Normally, flak pinged off the side of the aircraft, rattling like stones against a corrugated-iron
shed. This time was very different. Don Cheney was in the final stages of his bomb-run, just seconds from releasing the bomb and listening to the calm, clear voice of his bomb-aimer Len Curtis talking him in to the aiming point, when the flight engineer nudged him in the ribs and gestured at the sky ahead of them.

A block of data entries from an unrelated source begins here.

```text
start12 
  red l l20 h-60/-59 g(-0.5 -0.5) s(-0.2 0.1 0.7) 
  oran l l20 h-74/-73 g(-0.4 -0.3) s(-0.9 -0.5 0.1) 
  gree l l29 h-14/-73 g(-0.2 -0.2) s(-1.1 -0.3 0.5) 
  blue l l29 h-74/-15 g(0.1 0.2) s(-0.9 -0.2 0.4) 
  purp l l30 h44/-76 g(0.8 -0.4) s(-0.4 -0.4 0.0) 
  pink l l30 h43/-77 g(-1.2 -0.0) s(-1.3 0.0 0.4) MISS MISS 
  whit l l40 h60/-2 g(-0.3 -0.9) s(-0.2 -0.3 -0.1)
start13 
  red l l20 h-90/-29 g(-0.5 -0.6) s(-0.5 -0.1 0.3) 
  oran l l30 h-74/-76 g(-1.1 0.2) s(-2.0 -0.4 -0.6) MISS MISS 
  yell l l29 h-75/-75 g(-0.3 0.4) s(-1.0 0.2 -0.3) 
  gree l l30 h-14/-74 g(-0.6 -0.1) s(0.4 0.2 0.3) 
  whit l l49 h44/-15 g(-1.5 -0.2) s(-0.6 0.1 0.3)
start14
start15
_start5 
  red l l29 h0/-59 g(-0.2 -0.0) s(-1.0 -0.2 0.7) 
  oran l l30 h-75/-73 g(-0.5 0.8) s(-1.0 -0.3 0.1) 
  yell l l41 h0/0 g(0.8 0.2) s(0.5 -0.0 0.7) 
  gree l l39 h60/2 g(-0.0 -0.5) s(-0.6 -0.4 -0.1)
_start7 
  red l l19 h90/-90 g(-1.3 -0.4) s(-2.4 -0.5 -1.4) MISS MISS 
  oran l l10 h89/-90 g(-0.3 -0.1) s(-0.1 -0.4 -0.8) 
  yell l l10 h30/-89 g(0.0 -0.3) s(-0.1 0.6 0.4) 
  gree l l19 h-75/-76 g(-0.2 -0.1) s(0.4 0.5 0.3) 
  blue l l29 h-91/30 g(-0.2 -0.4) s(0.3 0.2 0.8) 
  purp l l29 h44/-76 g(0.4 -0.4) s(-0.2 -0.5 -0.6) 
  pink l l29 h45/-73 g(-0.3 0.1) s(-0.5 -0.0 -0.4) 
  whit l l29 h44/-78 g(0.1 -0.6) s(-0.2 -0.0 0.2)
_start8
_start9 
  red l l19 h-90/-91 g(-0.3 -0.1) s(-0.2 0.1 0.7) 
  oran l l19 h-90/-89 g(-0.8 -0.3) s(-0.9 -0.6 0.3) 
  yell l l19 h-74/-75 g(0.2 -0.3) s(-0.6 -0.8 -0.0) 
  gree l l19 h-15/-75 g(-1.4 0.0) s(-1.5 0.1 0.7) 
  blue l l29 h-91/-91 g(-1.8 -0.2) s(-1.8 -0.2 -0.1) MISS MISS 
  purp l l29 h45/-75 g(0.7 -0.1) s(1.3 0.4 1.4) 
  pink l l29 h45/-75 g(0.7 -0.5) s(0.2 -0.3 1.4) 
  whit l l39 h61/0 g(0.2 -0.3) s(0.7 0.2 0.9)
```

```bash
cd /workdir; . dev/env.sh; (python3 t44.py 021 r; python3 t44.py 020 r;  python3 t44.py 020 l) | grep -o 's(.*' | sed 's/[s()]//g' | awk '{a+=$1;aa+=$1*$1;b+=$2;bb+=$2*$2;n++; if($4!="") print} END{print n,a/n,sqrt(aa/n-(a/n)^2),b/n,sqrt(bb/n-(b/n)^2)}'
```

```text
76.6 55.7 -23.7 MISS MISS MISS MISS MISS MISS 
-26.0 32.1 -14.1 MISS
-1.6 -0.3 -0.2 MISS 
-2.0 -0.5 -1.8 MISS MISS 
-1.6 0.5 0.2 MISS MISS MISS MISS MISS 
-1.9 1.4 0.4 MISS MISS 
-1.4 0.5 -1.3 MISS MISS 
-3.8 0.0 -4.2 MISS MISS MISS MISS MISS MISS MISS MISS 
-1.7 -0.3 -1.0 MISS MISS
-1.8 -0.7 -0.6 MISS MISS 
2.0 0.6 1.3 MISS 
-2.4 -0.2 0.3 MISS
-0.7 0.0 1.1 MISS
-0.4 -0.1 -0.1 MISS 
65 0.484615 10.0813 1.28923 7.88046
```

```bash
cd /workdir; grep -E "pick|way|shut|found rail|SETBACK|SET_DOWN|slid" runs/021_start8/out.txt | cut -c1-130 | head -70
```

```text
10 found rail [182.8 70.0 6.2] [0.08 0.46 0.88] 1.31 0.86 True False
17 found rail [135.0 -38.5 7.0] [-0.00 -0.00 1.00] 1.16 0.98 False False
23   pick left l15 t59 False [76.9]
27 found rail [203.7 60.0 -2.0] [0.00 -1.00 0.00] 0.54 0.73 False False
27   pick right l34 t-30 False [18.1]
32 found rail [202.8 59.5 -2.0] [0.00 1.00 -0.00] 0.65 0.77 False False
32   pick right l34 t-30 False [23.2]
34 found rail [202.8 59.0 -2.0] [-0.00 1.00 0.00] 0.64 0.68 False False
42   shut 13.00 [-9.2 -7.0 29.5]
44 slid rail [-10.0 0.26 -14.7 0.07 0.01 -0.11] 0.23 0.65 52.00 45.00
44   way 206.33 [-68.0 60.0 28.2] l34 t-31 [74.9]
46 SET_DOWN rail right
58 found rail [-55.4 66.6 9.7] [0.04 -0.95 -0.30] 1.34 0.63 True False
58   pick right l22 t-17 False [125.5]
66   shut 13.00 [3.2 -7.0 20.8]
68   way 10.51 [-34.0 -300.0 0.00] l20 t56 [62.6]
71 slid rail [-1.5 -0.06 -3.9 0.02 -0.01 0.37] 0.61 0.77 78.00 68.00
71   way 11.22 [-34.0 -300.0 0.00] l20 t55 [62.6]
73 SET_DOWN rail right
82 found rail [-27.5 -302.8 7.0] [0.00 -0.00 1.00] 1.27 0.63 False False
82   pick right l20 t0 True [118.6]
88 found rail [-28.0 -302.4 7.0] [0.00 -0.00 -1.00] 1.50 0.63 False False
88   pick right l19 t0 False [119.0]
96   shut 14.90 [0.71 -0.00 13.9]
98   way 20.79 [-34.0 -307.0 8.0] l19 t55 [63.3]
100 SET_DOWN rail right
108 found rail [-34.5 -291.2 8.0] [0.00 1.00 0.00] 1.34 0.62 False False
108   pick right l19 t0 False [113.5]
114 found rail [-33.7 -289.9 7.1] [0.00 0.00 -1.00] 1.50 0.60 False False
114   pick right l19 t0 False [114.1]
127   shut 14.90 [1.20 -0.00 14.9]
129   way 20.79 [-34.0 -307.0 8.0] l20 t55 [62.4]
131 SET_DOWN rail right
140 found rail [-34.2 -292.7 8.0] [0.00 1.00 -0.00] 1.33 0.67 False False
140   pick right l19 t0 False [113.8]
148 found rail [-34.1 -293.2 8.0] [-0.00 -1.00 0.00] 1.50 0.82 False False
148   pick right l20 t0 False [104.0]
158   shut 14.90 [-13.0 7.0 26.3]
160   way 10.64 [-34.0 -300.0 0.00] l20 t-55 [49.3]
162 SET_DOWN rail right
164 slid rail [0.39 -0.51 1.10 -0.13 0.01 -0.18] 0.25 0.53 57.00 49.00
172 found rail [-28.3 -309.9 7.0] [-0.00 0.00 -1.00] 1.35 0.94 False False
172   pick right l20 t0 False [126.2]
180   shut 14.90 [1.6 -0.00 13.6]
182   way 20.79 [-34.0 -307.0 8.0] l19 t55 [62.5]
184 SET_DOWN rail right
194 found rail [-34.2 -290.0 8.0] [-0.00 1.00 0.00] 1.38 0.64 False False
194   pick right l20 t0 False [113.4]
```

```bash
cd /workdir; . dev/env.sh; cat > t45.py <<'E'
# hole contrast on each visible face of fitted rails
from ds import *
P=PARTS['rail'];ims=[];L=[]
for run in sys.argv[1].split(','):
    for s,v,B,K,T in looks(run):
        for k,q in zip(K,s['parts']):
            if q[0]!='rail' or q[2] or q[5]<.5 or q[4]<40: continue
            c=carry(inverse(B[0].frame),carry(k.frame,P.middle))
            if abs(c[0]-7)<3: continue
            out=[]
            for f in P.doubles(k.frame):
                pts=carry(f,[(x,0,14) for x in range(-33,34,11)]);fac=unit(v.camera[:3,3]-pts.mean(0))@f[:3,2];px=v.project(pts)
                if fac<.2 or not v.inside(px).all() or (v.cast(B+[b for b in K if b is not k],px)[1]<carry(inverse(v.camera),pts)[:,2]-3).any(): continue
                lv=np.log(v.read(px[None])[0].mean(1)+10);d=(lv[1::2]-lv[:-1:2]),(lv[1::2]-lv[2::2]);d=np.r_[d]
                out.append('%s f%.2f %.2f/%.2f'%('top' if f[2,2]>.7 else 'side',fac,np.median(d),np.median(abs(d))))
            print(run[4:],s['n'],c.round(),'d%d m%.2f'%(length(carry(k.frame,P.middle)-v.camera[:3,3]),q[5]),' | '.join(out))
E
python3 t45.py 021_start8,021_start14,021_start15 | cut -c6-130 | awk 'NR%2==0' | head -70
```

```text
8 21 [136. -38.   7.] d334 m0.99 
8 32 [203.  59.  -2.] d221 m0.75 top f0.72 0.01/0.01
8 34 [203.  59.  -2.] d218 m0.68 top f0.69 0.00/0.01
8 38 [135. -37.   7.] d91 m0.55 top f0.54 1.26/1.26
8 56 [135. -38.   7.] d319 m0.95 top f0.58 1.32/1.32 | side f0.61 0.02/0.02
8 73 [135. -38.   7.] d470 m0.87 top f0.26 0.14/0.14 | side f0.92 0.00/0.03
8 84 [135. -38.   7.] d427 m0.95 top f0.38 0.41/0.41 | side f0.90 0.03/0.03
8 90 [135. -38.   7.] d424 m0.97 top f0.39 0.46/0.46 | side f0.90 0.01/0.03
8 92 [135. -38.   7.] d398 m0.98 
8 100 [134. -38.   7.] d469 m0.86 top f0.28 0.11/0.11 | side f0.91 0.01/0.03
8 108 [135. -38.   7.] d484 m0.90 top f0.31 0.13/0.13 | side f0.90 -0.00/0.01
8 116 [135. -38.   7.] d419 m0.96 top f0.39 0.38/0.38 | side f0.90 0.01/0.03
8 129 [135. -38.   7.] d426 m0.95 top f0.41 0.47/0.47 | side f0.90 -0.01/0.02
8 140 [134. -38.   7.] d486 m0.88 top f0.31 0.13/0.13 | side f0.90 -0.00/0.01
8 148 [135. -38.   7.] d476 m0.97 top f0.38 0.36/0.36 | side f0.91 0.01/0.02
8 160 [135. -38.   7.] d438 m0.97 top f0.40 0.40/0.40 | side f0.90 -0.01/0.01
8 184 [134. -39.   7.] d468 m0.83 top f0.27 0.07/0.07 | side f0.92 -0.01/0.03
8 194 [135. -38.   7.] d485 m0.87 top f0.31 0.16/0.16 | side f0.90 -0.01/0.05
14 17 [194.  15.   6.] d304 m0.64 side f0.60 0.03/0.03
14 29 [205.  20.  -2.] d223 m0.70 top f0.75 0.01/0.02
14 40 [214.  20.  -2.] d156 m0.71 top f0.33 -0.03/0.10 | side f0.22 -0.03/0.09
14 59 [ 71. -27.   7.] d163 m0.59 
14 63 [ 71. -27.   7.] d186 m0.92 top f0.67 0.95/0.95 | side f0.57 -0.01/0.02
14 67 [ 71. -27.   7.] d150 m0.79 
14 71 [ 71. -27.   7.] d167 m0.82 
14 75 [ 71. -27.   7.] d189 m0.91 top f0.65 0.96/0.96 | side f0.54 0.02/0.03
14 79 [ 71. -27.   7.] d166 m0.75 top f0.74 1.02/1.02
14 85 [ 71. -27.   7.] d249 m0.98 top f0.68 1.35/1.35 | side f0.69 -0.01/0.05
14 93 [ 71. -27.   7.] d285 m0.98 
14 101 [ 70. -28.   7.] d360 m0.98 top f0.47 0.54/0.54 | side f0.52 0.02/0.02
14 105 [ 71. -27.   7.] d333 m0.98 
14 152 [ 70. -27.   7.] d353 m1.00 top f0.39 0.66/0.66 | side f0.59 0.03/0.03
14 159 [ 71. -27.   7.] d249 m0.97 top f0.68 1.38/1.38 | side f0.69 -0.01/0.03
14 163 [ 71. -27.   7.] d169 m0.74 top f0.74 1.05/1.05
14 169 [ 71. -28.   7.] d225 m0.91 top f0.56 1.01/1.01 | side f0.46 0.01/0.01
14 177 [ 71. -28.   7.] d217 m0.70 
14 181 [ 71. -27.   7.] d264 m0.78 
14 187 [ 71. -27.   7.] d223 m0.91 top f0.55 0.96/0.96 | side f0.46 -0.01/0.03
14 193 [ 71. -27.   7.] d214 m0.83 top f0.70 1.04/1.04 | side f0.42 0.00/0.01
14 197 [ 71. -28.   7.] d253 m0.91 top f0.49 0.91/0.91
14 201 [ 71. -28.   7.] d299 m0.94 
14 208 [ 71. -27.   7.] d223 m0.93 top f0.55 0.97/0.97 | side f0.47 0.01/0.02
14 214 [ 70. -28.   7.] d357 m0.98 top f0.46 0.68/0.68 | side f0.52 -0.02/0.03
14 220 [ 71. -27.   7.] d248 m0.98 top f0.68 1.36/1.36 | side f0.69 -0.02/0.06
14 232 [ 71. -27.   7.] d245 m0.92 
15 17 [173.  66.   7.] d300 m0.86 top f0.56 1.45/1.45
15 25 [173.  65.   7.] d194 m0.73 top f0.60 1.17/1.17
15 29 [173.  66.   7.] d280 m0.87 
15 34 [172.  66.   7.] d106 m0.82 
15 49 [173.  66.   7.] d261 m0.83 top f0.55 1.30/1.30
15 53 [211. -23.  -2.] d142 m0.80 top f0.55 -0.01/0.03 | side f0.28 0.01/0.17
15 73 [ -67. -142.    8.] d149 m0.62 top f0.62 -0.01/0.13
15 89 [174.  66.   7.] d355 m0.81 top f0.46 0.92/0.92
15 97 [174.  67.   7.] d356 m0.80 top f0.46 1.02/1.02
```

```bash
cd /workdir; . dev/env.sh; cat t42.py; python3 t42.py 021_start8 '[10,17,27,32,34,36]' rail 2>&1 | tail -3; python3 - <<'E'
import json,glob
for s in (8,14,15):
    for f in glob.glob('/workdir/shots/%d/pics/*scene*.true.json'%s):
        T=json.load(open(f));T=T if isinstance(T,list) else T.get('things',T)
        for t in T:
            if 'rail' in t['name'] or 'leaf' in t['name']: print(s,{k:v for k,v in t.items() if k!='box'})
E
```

Still with his eyes glued to the instrument panel, Cheney could see in his peripheral vision an intense barrage of flak exploding in front of them and knew that they were just going to have to fly through the centre of it. ‘It was radar-predicted, so the gunners knew exactly which piece of sky we were heading for,’ he says, ‘but as we were on the bomb-run, there was nothing to do but hope and pray as we headed towards it. I said, “Hang on guys, it looks a little dirty ahead.”’
Puffs of grey smoke from the flak bursts drifted past on either side, the shell bursts so close that he could hear the muffled boom and glimpse their fiery red centres. Suddenly ‘there was a real clang as we were hit,’ he says, and then another and another – five or six in all. He heard cries of pain over the intercom and knew it was bad. The clang was from flak hitting the bomb – ‘How it didn’t go off still amazes me.’ The aircraft filled with clouds of blue cordite smoke as it shuddered under the impact of two more direct hits. Yet more flak then erupted around them and there was another cry over the intercom, followed by Curtis’s calmer voice saying, ‘Bomb gone!’
Cheney at once banked the aircraft to port, pushing forward on the column to dive and increase speed, the fastest way to escape the danger, but the flak damage already looked fatal. Both gunners, bomb-aimer Len Curtis and flight engineer Jim Rosher were unhurt, but wireless operator Reg Pool was seriously wounded, slumped in his seat, eyes wide and skin very pale. Navigator Roy Welch was also badly wounded and unable to speak, though he managed to scrawl the course heading that Cheney should follow on a scrap of paper and held it out to him.